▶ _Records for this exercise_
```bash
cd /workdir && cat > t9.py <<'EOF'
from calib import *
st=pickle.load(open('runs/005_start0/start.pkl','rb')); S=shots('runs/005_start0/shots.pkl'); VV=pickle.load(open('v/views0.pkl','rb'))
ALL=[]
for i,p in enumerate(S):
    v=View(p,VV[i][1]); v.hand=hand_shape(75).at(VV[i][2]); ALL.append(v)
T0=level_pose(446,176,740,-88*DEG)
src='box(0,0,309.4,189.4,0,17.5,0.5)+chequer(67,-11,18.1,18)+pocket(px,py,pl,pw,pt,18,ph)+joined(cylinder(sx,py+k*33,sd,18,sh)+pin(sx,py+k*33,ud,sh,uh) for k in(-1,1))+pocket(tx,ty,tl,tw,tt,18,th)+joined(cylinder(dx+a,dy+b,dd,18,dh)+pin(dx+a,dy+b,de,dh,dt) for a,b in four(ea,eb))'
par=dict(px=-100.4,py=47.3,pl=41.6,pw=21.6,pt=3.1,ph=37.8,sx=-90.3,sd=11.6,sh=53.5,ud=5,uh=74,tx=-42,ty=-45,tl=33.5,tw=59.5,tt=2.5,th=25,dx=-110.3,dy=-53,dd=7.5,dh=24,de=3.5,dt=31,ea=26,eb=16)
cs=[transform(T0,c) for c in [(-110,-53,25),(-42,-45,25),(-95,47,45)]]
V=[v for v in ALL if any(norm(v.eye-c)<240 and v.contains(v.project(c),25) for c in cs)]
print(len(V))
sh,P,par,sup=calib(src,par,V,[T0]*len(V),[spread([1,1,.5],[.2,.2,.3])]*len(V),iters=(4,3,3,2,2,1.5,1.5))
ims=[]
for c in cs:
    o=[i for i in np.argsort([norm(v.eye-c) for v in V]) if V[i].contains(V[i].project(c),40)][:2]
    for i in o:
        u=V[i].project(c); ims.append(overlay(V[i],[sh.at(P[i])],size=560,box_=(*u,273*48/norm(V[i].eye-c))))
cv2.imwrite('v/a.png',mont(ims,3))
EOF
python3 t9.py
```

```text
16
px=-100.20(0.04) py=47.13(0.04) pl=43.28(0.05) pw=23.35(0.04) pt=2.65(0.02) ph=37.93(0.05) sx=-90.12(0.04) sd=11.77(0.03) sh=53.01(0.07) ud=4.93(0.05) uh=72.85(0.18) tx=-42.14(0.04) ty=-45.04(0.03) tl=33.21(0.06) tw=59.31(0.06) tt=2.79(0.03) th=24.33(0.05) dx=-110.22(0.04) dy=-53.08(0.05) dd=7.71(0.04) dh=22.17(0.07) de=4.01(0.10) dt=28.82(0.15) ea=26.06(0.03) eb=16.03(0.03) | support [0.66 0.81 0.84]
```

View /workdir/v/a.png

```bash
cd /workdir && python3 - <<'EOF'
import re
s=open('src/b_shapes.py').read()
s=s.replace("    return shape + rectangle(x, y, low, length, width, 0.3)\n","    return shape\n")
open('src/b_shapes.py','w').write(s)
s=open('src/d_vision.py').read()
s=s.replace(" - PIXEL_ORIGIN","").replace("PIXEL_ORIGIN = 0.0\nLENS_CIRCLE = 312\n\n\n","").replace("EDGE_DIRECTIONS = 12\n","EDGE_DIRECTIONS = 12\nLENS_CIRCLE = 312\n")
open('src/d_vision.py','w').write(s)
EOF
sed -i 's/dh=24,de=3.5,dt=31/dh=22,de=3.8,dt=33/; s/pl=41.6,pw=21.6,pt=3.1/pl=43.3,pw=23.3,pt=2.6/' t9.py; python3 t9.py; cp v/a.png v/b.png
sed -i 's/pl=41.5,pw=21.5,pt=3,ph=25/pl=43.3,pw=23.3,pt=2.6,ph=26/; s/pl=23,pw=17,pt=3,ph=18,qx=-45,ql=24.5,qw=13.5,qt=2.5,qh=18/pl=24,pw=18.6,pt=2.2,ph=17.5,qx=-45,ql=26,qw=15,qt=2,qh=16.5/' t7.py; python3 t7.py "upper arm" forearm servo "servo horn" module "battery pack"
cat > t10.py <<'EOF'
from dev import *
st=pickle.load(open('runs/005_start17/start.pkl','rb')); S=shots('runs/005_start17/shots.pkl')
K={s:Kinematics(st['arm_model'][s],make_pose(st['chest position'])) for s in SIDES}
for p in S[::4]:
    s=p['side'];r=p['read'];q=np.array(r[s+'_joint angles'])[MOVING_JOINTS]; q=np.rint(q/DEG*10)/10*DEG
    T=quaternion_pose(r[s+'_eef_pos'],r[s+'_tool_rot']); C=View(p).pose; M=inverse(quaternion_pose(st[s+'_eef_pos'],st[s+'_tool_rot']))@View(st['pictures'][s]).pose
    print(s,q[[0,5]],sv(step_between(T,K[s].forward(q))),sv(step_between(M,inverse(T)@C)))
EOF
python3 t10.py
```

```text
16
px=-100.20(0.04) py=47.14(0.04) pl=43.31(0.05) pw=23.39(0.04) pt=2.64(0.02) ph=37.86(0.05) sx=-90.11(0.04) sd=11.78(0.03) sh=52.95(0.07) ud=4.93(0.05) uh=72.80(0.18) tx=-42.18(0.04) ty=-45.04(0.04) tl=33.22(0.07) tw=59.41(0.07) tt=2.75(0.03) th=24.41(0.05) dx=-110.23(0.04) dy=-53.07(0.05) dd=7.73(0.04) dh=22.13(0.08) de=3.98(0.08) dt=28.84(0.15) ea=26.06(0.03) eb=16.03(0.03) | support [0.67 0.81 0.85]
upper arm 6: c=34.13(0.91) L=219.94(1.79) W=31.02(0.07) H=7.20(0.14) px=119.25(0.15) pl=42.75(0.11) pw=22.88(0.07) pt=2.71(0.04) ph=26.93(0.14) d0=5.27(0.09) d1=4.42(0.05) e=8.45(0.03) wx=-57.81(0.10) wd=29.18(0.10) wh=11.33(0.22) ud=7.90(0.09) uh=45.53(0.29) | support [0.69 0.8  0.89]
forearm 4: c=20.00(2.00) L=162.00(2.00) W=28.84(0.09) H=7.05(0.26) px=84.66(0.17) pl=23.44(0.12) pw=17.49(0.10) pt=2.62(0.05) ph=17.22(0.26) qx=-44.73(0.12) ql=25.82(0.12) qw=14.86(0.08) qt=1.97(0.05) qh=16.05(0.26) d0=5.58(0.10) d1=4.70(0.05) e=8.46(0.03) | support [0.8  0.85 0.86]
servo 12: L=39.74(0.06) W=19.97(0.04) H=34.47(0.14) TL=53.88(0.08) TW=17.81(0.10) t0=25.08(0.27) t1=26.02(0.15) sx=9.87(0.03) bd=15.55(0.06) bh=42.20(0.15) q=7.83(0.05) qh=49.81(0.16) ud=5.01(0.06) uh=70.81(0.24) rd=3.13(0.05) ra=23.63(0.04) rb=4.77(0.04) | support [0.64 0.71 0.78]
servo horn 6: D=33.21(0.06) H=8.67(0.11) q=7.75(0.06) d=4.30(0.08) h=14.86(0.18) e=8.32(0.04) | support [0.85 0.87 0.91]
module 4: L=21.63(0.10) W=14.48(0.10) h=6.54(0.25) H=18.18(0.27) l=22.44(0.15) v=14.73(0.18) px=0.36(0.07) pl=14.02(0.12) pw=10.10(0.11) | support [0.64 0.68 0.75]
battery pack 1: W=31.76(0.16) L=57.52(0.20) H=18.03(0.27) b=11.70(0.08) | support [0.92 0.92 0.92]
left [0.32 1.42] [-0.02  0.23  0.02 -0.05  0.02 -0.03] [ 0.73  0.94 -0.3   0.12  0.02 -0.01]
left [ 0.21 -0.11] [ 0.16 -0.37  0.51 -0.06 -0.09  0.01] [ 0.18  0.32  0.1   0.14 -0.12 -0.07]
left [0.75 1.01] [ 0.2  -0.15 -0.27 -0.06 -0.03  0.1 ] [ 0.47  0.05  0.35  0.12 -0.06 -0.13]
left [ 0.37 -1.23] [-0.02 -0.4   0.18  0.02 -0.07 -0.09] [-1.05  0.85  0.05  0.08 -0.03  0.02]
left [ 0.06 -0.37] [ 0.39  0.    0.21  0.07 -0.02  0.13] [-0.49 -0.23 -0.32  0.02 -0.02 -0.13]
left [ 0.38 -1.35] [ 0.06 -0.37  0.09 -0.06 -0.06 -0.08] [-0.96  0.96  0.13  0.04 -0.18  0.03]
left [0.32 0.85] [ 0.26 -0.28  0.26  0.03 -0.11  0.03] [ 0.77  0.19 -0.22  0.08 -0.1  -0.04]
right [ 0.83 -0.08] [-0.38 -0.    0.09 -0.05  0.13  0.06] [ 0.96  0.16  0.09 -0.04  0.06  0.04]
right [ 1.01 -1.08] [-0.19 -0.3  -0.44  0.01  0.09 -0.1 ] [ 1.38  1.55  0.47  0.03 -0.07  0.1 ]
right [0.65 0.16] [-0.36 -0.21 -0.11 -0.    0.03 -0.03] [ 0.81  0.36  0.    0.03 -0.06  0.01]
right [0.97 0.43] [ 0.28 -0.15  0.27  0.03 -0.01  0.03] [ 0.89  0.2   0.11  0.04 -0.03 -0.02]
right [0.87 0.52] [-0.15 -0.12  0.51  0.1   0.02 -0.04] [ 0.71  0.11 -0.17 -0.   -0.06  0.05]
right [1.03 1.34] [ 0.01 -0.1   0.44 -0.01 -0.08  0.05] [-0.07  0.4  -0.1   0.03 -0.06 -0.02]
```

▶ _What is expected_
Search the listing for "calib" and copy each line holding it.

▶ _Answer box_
from calib import *
sh,P,par,sup=calib(src,par,V,[T0]*len(V),[spread([1,1,.5],[.2,.2,.3])]*len(V),iters=(4,3,3,2,2,1.5,1.5))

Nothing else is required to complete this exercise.